10. Подоконный шкаф и птичий балкон
На следующий день, едва рассвело и с польской стороны долетели первые утренние звуки, я пошёл собирать деревяшки. Насобирал сколько смог по соседним дворам и домам и залез в самый дальний угол самого дальнего подвала, чтобы выпилить перекладины для своей лестницы. Раньше, когда мы пилили вместе с папой, я обычно просто держал, а он пилил. Или, если приходилось пилить большой двуручной пилой, то мы с папой тянули её по очереди на себя: сначала я – в одну сторону, потом он – в другую, в которую труднее пилить. А сейчас у меня была просто маленькая пила – обычная ножовка. И пилил я один. Я придавил деревяшку ногой и начал пилить. Поначалу я слишком торопился и поэтому моментально выдохся, но довольно скоро мне удалось приноровиться и поймать нужный ритм, чтобы почти не уставать. Дело пошло гораздо быстрее.
Сплести из верёвок лестницу не составило для меня труда, ведь я был экспертом по всяким разным узлам – не зря же я столько времени провёл на складе верёвочной фабрики. Только одна вещь меня беспокоила – я не знал точно, какой длины должна быть лестница, и мне не хотелось понапрасну резать хорошую длинную верёвку. Я нашёл какую-то палку и попытался измерить расстояние, чтобы определить длину. Я делал это в несколько приёмов. Сначала измерил расстояние от сохранившегося островка пола до окна сбоку – разумеется, я старался делать это так, чтобы меня не было видно в окне с польской стороны. Потом я измерил высоту самого окна. Потом я прикинул расстояние от окна до пола, заваленного обломками. Потом сложил всё вместе и умножил на два, ведь, насколько мне было известно, все этажи в доме были одной высоты. Если бы у меня был складной метр, я бы измерил всё поточнее, но я и без метра неплохо справился.
Вообще-то я вёл себя не очень осторожно. Разгуливал по развалинам, как будто никакой опасности нет и никто не может неожиданно зайти с улицы во двор и застать меня врасплох. Позже я хорошенько всё обдумал и решил впредь действовать с большей осторожностью. Ведь если со мной что-то случится… Мысль о том, что папа придёт сюда, не найдёт меня и будет думать, что я умер, была невыносима!
После того как я закончил делать лестницу, я решил, пока совсем не стемнело, поговорить со Снежком. Но сначала собрал все перекладины, которые мне не понадобились – я напилил их слишком много, – и сложил в кучу в одном из подвальных отсеков. На этот раз я не стал рассказывать Снежку о том, что мы будем делать, когда закончится война. И анекдоты я тоже не рассказывал, они и мне самому уже не казались смешными. Я просто попытался объяснить мышонку, как буду сегодня вечером поднимать свою лестницу наверх. Жаль, что нельзя делать это днём. Когда светло, я очень метко кидаю камни в цель, особенно если эта цель – огромное окно. Но попасть в окно в темноте – это другое дело. Я не знал, когда выйдет луна. А фонари не горели – у поляков, как и у нас в гетто, немцы ввели светомаскировку из-за войны с русскими.

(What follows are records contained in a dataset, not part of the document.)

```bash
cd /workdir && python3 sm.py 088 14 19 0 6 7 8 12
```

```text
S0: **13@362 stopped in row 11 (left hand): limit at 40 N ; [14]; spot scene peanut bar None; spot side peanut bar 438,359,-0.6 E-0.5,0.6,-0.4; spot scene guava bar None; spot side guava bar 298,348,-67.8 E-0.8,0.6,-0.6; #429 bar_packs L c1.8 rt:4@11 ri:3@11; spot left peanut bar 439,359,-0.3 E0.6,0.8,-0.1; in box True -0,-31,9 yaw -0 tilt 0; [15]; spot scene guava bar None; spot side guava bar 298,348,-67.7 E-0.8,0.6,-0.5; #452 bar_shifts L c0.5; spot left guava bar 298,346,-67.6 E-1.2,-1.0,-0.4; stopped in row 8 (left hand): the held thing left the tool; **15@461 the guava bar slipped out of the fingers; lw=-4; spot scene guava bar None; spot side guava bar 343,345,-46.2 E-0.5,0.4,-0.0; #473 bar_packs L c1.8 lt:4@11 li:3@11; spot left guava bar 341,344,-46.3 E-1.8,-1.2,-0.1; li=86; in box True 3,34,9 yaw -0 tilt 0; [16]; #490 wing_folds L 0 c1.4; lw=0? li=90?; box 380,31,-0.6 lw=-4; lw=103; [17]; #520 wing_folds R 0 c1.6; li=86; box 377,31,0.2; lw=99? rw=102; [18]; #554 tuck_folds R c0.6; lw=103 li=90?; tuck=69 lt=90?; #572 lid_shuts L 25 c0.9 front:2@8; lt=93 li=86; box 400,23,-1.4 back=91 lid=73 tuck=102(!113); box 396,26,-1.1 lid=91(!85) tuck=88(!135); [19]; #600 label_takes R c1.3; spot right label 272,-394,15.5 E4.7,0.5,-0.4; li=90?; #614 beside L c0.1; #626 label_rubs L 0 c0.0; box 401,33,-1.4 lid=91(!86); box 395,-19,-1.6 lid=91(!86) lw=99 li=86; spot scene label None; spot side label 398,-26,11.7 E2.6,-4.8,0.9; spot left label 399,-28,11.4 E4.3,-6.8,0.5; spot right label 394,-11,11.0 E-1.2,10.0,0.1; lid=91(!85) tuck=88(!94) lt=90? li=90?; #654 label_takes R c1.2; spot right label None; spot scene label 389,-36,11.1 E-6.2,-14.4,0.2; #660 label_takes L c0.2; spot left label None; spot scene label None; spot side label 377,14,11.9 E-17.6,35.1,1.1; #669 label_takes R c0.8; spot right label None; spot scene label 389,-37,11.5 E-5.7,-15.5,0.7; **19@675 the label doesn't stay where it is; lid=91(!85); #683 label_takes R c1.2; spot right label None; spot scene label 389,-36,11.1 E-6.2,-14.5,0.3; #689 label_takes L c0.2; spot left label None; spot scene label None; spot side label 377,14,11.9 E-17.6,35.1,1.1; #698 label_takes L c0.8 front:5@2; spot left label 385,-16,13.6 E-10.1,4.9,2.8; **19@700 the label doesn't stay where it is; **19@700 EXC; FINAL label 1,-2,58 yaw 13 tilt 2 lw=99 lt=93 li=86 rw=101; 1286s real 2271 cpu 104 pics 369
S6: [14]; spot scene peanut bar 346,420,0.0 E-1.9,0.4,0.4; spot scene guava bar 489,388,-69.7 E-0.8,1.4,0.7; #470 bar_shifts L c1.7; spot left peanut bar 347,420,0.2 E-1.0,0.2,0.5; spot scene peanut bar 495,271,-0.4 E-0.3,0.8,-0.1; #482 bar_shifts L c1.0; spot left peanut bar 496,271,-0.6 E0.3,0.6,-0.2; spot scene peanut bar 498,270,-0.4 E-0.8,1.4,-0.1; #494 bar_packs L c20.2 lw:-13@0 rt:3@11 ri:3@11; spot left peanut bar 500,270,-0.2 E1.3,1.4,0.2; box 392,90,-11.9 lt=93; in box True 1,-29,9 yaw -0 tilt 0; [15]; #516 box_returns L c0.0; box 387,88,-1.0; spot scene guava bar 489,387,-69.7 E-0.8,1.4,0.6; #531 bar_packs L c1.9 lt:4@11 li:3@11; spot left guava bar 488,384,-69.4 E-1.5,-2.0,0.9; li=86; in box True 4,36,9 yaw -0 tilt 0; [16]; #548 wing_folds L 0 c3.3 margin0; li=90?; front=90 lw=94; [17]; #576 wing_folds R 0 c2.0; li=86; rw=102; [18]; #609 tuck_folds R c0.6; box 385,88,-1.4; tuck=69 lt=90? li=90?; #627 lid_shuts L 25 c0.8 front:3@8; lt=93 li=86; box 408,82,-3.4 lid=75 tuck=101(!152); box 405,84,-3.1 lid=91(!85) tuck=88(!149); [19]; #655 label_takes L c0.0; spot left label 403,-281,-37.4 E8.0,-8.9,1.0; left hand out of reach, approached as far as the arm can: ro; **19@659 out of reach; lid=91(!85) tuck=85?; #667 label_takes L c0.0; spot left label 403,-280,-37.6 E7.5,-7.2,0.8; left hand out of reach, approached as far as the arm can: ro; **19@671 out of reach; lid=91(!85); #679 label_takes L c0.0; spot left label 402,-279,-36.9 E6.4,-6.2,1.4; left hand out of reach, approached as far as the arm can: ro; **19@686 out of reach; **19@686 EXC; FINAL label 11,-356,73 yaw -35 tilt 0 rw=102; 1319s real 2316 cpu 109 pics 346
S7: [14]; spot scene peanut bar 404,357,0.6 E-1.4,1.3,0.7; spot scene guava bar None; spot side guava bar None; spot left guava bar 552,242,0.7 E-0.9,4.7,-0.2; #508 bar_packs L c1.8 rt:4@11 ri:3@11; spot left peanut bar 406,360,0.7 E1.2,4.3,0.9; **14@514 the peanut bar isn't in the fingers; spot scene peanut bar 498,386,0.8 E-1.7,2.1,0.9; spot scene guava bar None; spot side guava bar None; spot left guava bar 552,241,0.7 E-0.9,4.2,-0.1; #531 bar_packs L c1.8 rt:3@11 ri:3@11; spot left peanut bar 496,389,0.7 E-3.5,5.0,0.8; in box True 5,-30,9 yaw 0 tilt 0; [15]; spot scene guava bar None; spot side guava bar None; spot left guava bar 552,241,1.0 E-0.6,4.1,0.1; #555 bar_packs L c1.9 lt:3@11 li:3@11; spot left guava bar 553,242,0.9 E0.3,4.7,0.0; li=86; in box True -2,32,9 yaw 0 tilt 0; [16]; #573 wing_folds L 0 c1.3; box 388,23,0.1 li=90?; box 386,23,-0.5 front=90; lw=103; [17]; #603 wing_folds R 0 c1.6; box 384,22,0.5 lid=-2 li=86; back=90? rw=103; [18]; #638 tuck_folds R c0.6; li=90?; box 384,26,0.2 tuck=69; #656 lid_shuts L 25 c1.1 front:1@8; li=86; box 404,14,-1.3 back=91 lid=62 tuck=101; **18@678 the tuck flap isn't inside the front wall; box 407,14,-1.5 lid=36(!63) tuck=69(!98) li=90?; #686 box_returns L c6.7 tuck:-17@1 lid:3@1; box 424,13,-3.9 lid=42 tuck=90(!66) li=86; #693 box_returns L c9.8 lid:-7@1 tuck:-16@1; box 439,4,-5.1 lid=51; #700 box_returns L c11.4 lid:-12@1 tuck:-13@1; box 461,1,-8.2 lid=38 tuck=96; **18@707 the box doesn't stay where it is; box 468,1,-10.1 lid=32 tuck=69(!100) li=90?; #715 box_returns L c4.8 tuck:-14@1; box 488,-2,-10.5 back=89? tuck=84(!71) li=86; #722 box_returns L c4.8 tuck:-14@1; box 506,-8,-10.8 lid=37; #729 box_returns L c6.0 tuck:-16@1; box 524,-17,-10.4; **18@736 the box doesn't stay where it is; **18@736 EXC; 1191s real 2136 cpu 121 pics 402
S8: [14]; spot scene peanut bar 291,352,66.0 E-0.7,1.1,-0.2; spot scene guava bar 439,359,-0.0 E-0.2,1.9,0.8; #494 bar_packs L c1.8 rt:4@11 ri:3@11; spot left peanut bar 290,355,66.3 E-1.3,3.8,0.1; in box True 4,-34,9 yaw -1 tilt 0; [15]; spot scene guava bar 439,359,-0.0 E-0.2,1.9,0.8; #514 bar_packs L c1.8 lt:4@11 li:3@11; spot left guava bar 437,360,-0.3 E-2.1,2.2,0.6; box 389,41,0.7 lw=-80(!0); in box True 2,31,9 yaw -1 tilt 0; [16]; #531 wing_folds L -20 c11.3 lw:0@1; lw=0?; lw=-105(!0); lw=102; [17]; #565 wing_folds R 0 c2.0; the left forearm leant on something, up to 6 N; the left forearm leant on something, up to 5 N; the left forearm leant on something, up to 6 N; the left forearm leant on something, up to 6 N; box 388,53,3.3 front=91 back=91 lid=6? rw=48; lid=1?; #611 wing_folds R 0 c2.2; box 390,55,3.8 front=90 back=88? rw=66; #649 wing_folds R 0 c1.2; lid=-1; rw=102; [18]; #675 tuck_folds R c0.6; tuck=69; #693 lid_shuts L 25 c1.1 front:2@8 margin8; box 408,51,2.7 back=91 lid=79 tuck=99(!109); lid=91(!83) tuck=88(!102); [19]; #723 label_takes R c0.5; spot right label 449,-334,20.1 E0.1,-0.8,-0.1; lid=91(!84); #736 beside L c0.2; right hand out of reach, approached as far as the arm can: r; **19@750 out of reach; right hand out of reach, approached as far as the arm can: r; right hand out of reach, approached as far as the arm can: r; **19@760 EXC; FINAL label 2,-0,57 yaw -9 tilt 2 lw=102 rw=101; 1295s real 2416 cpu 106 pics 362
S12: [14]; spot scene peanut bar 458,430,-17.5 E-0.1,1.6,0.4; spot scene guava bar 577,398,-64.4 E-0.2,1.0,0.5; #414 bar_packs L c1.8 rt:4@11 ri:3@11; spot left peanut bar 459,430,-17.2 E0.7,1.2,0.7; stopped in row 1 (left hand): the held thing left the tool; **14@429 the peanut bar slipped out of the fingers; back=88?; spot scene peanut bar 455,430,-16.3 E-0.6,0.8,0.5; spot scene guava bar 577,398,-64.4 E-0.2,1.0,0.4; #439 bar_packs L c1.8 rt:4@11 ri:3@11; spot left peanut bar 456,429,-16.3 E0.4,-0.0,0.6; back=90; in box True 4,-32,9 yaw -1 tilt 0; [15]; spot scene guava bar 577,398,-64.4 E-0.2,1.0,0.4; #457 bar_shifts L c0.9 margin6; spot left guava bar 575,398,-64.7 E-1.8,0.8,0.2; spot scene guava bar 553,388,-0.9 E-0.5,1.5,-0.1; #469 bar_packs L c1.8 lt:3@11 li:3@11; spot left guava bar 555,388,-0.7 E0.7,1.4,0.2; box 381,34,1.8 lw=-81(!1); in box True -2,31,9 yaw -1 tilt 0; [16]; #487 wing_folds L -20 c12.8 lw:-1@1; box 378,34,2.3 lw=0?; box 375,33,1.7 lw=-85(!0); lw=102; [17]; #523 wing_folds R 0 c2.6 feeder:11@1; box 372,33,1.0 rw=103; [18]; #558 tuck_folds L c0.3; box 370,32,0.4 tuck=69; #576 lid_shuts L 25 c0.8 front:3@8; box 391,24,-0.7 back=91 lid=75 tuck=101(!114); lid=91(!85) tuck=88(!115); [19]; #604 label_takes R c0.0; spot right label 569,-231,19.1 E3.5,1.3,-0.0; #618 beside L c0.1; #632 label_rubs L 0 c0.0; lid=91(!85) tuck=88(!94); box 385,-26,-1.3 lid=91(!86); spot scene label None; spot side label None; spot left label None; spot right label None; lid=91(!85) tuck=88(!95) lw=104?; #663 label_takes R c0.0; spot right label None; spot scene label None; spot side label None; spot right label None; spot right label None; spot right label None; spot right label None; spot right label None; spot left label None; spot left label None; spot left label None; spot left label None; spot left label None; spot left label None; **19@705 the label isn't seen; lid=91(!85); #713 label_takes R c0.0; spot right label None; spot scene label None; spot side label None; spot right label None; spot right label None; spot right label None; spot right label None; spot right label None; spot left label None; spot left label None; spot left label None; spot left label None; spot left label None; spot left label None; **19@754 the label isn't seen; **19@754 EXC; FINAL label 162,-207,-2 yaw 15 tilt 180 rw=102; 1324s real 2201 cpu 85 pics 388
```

Стемнело. Я сумел сделать всё в точности так, как задумал! Привязал к тонкой верёвке камень и кинул в окно. Попасть с первого раза не получилось. Камень угодил в нижний пол (так я называл про себя нижний островок пола, сохранившегося на втором этаже; а тот пол, что над ним, я называл «верхним»).
Но я и не обещал Снежку, что попаду в окно своим камнем на верёвочке с первого раза. Камень пролетел в тёмный проём окна с третьего. И после этого всё пошло как по маслу. Камень падал вниз, таща за собой верёвку. Я стоял недалеко от окна на первом этаже и увидел, как он летит мимо меня на фоне тёмного неба по ту сторону оконного проёма. Я привязал лестницу ко второму концу тонкой верёвки и потянул. Когда первая перекладина лестницы коснулась нижнего пола, я крепко привязал верёвку к толстой балке, торчавшей из кучи обломков. Но пока это ещё не была полноценная лестница. Привязанная одной только верёвкой, она крутилась и вертелась во все стороны, и перекладины то и дело уходили у меня из-под ног, как будто лестница сплющивалась на ходу. И тогда я опирался на торчащие краешки перекладин, как на крохотные ступеньки.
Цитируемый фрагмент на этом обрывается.